Here's a sentence you shouldn't have to write in a major American city in 2025: volunteers are building and installing their own bus stop benches because San Francisco's government can't — or won't — do it.
The SF Bay Area Bench Collective has been quietly dropping simple, sturdy benches at bus stops across the city, from the Excelsior to Fillmore and Geary, and residents are thrilled. Not cautiously optimistic. Not conducting an environmental review. Thrilled.
One local resident summed up the vibe perfectly: "I always feel so bad for elderly folks and children sitting on the small ledge of my door step. We need benches at bus stops!" Another longtime San Franciscan put it more bluntly, noting that after nearly forty years in the city, aging and chronic pain have made navigating benchless streets nearly impossible: "IT SUCKS."
Let's sit with the absurdity for a moment. San Francisco's annual budget is north of $14 billion. Muni has hundreds of bus stops. And yet it takes a grassroots collective with some lumber and rustoleum spray paint to provide a basic amenity that virtually every other functioning city on Earth considers standard infrastructure.

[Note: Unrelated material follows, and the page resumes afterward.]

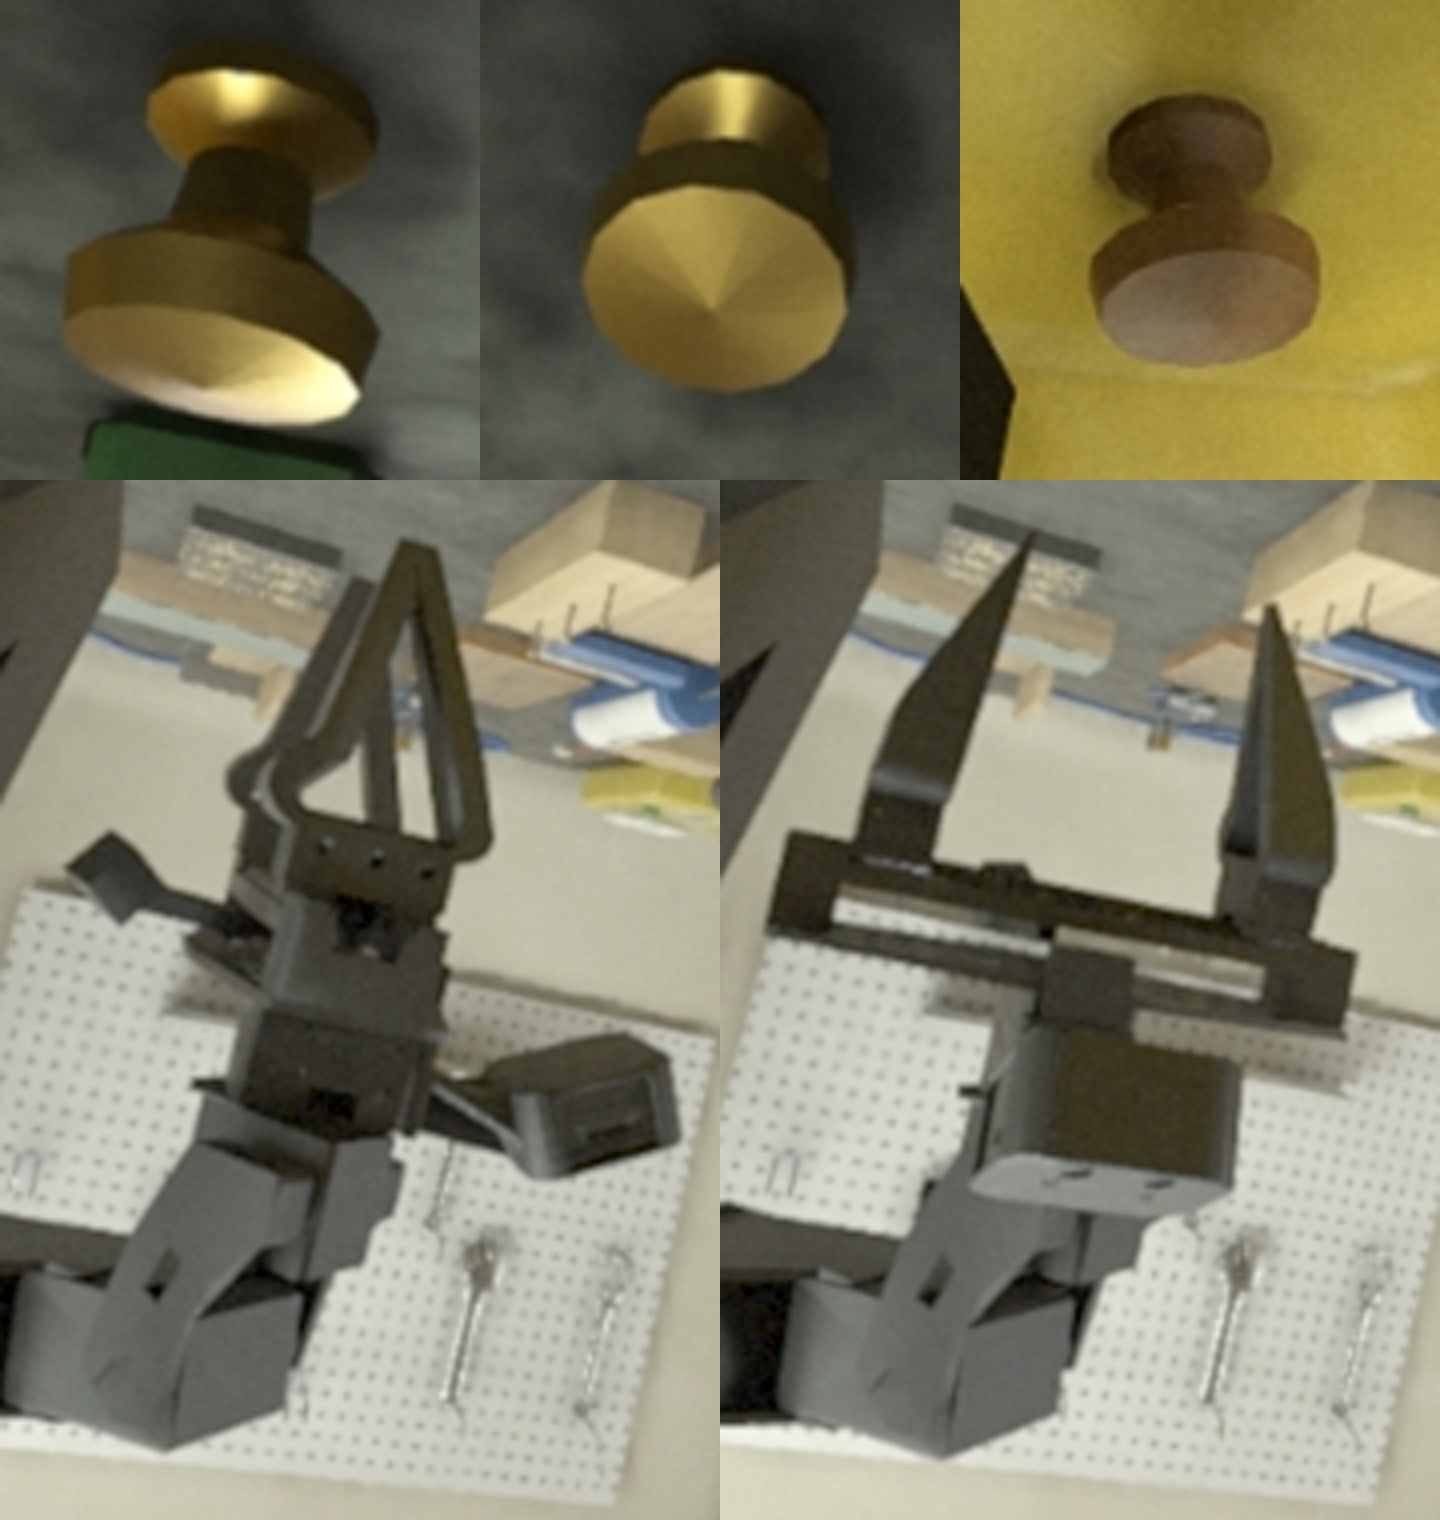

This is what happens when a bureaucracy optimizes for process over outcomes. Installing a single city bench likely requires permits, accessibility reviews, community input sessions, environmental assessments, and a contractor bidding process that takes longer than some pregnancies. Meanwhile, a group of citizens with power tools gets it done in an afternoon.
The kicker? Residents are now adopting these guerrilla benches — touching up graffiti with matching spray paint so the city doesn't have an excuse to rip them out. That's right: people are doing volunteer maintenance on volunteer infrastructure because they trust their neighbors more than their government to keep things functional.
We're not anti-government here. We're anti-government-that-charges-champagne-prices-for-tap-water-service. If the city wants to earn back credibility, here's a radical idea: instead of removing these benches, match them. Put a bench at every high-traffic bus stop within six months. Set a budget. Execute.
Until then, the Bench Collective is doing the Lord's work — and the city's job — for free. The least San Francisco can do is stay out of their way.